Epidural how many cm




















Once in place, the epidural needle is replaced with a small catheter tube that can administer more medication as needed. Many women fear epidurals will make them drowsy or foggy during delivery, but mothers-to-be are fully awake and aware during the labor. However, there are some side effects that mothers may experience:.

Typically, you can receive an epidural as early as when you are 4 to 5 centimeters dilated and in active labor. Normally, it takes about 15 minutes to place the epidural catheter and for the pain to start subsiding and another 20 minutes to go into full effect. There are a lot of stories about women being too far along to get an epidural, but this is a myth. You can get an epidural any time you want. The local numbing agent alleviates most of the pain you may feel during the epidural.

Most women feel pressure and a stinging sensation as the epidural medication is injected through the needle. It was thought that if an epidural was placed before 4 centimeters dilated, it would cause a woman to need a C-section for delivery. Recent randomized studies over the past few years have not found the epidural to be correlated with the mother needing a C-section.
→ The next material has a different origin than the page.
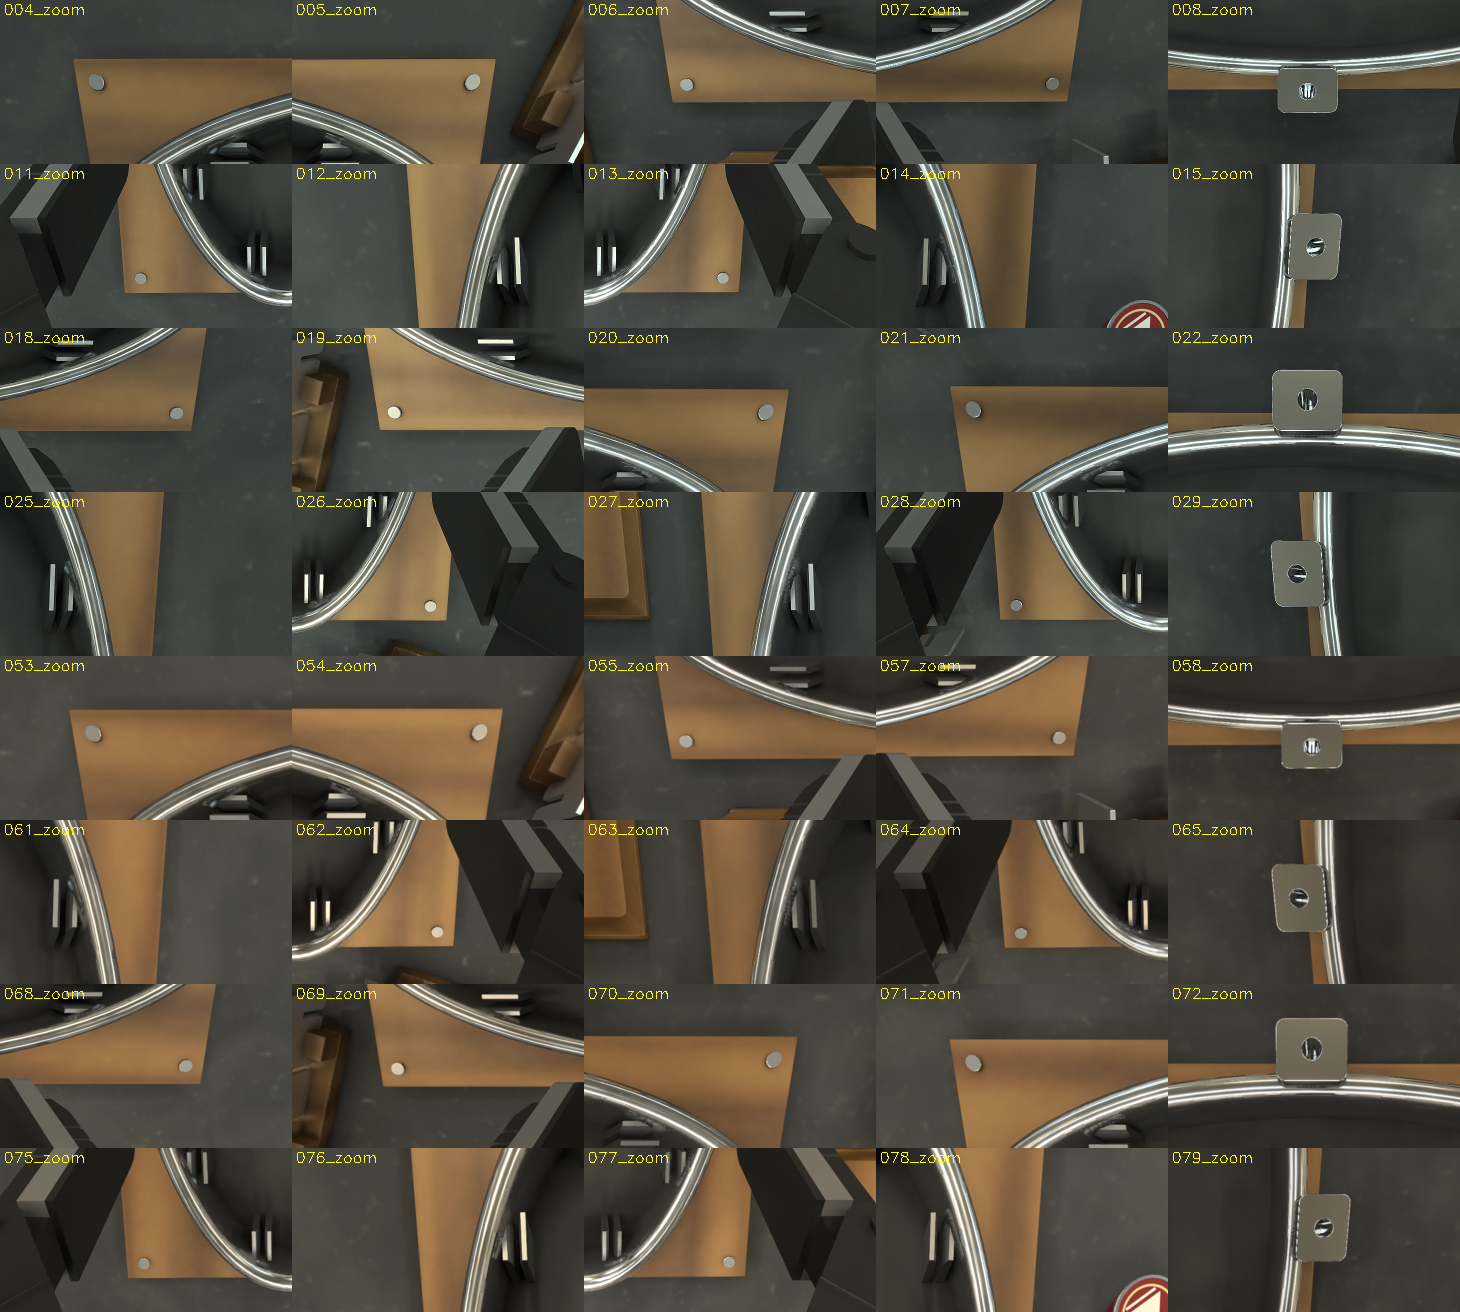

These studies were so profound that it encouraged The American College of Obstetricians and Gynecologists ACOG to change their guidelines in to reflect these findings. If labor does slow down after your epidural, you may be given Pitocin , a synthetic version of oxytocin which is a natural hormone that helps your uterus contract during labor.

In July Babies very long and stressful labor. Around am Monday I began to feel contractions. As time went on they got closer and stronger so I called my mom. I told myself I was going to the hospital until my water broke. Fast forward to Monday afternoon I spent most of the day in Latest: 3 months ago calFTMommy. Just curious about other people's experiences and honestly, I'm looking for validation that I did what I was supposed to and that my mixed-up emotions here are normal.

This is going to be really crazy long, so thanks in advance for reading Latest: 11 days ago charitysampley. In July Babies Josie has arrived! You hear so many horror stories Latest: 5 months ago annamikhm. WTE Must Reads. Jump to Your Week of Pregnancy. Pregnancy Week.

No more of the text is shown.